The other day i phone someone ( a special person ), i asked him if he still want to see me or for me to call him,he said he has a lots of problems now and he don't want to talk to anyone. I told him that he just need to answer by yes and no.He answered me yes, it hurts me although i know that when i ask that question there's a big probability that he will said that. So on that moment it finally hit me that everything is all over for both of us.
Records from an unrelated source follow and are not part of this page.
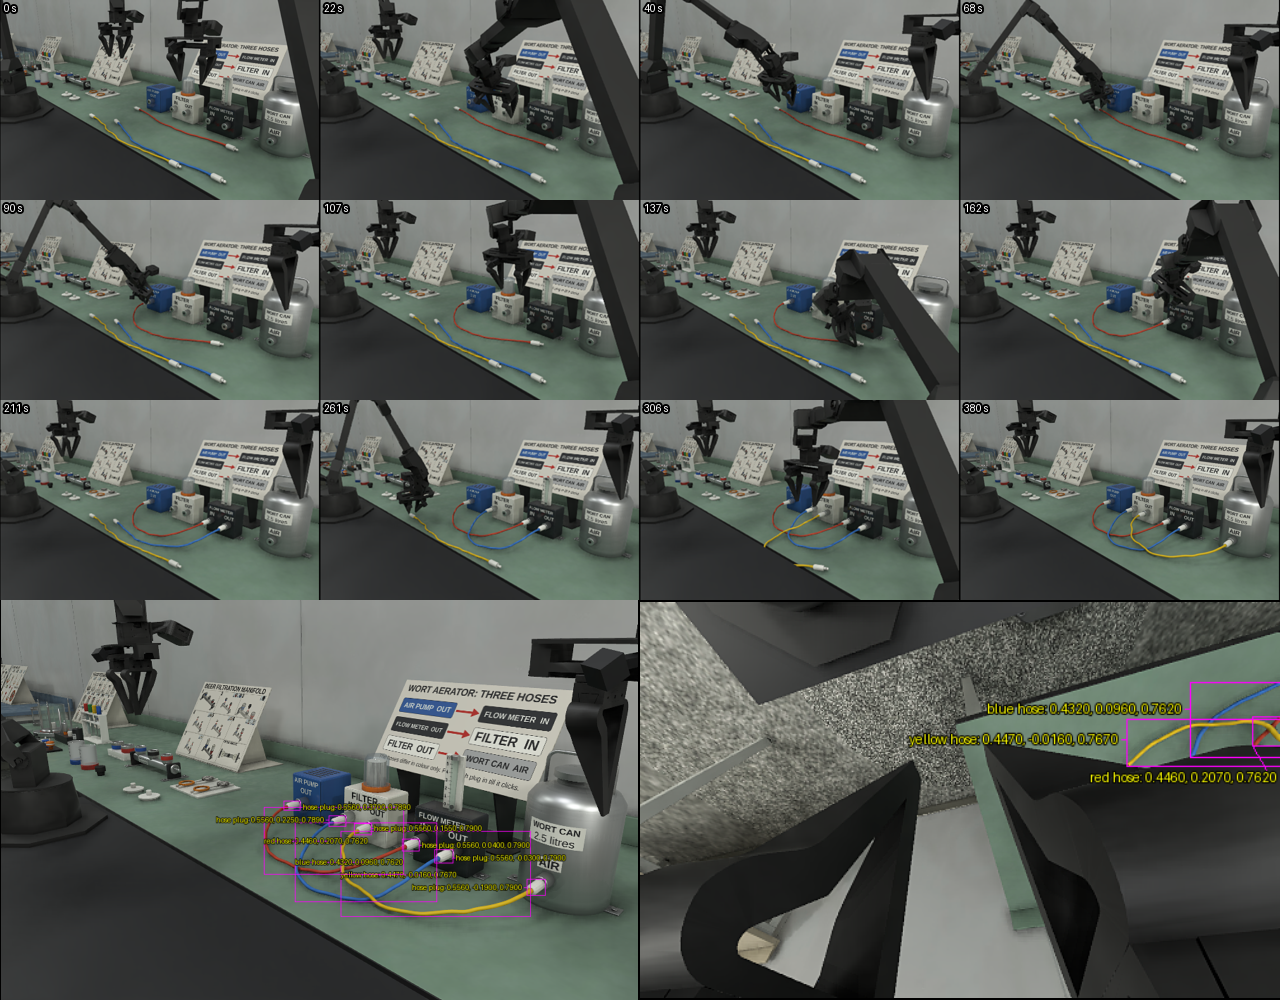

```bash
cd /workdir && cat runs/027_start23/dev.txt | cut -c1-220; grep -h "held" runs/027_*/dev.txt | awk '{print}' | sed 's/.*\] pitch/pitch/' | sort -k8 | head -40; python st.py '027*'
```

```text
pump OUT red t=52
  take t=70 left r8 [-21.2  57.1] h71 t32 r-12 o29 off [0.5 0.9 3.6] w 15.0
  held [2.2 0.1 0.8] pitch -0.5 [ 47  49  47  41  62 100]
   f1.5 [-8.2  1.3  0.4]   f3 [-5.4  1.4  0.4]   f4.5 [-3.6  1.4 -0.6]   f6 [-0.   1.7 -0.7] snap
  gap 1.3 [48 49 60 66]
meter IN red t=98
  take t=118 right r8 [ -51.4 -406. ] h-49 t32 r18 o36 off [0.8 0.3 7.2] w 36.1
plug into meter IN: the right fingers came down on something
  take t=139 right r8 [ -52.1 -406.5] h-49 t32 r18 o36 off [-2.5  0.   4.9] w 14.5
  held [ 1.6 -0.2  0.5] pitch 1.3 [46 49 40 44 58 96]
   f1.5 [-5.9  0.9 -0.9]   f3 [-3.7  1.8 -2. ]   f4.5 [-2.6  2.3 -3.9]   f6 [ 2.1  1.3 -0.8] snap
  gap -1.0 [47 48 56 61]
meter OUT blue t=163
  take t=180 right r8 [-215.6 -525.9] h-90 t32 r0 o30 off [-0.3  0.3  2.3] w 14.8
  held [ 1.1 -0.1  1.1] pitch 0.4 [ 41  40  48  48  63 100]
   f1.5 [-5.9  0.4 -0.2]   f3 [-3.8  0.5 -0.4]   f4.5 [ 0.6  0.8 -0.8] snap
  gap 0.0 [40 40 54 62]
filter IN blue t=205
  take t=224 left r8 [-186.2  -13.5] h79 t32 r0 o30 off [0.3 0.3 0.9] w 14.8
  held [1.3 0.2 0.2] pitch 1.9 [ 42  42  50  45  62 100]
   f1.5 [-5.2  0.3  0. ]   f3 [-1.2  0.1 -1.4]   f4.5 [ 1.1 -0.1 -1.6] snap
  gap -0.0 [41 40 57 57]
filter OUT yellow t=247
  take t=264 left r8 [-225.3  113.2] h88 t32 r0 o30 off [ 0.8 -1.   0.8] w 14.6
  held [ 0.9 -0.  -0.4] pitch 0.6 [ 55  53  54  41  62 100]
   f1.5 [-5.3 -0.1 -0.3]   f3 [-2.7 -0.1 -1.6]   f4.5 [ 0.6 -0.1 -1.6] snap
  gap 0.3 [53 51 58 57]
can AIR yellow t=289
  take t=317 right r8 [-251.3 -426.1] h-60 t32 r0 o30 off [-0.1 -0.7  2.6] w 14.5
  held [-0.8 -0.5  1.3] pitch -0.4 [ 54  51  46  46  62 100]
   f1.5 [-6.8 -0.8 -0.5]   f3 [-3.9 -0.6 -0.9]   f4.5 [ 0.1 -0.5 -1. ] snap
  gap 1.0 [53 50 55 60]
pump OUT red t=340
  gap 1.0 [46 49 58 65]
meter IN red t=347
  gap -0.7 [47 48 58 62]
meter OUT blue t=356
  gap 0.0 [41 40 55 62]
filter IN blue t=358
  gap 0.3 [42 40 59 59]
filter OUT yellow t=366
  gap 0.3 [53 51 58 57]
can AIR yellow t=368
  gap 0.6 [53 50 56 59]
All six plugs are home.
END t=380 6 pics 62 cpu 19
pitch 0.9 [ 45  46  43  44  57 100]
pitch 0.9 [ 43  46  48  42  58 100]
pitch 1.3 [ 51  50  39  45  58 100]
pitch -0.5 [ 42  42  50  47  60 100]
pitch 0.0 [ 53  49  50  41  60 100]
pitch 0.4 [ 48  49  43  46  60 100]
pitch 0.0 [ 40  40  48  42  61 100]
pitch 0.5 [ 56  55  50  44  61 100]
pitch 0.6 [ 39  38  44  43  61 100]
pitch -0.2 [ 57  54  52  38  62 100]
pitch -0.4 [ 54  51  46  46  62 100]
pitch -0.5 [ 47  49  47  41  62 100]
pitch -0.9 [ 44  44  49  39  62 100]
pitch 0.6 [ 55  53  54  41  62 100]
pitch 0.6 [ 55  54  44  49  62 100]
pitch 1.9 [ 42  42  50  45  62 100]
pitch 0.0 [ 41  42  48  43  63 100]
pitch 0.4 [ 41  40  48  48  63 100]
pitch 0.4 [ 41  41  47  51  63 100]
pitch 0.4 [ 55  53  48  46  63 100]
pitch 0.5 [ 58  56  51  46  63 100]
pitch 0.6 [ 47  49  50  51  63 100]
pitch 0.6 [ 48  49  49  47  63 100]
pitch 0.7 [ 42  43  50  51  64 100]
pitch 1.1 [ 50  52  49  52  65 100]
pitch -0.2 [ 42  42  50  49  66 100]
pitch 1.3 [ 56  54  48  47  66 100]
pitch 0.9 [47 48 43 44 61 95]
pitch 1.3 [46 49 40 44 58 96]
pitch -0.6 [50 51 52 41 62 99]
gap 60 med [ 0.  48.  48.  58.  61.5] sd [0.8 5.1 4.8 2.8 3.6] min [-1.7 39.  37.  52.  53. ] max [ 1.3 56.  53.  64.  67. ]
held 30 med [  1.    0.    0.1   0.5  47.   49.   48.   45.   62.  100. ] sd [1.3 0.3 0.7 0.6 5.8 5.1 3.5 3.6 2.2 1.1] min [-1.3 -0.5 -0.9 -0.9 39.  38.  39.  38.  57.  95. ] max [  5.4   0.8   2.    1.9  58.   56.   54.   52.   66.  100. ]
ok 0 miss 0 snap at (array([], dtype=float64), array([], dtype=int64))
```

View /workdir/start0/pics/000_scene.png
The next day early morning he called me asking me to help him packed his things from the hotel he was staying..Maybe because of the feelings i have for him or as a good friend i go w/him and help him packed his things.We never talk about anything i don't dare to ask why he called me again or whatsoever.Does his act means that I just need to give him time and space to finish his problem and he will be back on me???or rather he just need someone to help him packed his things that time??Thanks
13 Answers
- Anonymous1 decade agoFavorite Answer
He wanted you to help pack so he could say good bye.
- Anonymous1 decade ago
You have to realise that your relationship definitions can't be the most vital thing in his life every second. If he has a legitimate problem to work on then for goodness sake - don't add more pressure!! A speaking ultimatum was a bad idea - it's pressure from someone that should be there for him! On the other hand, it was great that you went the next day to help him without bringing up more uncomfortable stuff. He doesn't KNOW what is going to happen, so please don't pressure him to reassure you right now. This is a fine time for you to be a woman and stand on your own and be there for him if he needs you, rather than a girl who's needy for reassurance even when he can't give it! Back off with the relationship issues for a while. It's a good sign that he called you even after your ultimatum pushed him away. He obviously does want you to be there for him, and when it's time for relationships to take main stage again, he'll remember how you treated him.
- 1 decade ago
First of all he told you he has problems and he does not want you to be in the middle of this! Why is he in a motel? And where did he go when you helped him pack? This is my thoughts! He needs to know with no strings attached he can call you when he needs you! You need to tell him that! I have a special friend and he did this same thing to me so i gave him the space cause i thought like you it is over. I moved on and remarried and then he called me out of the blue one day and said i will regret the choice i made the rest of my life. He told me that he loved me and told me why he did what he did and it was to protect me from all of his stuff. He was the man for me but i made another choice and now i had to stick to the choice i made. You can either give him time to do this (and make sure you ask him if you wait will he come back) or you can move on!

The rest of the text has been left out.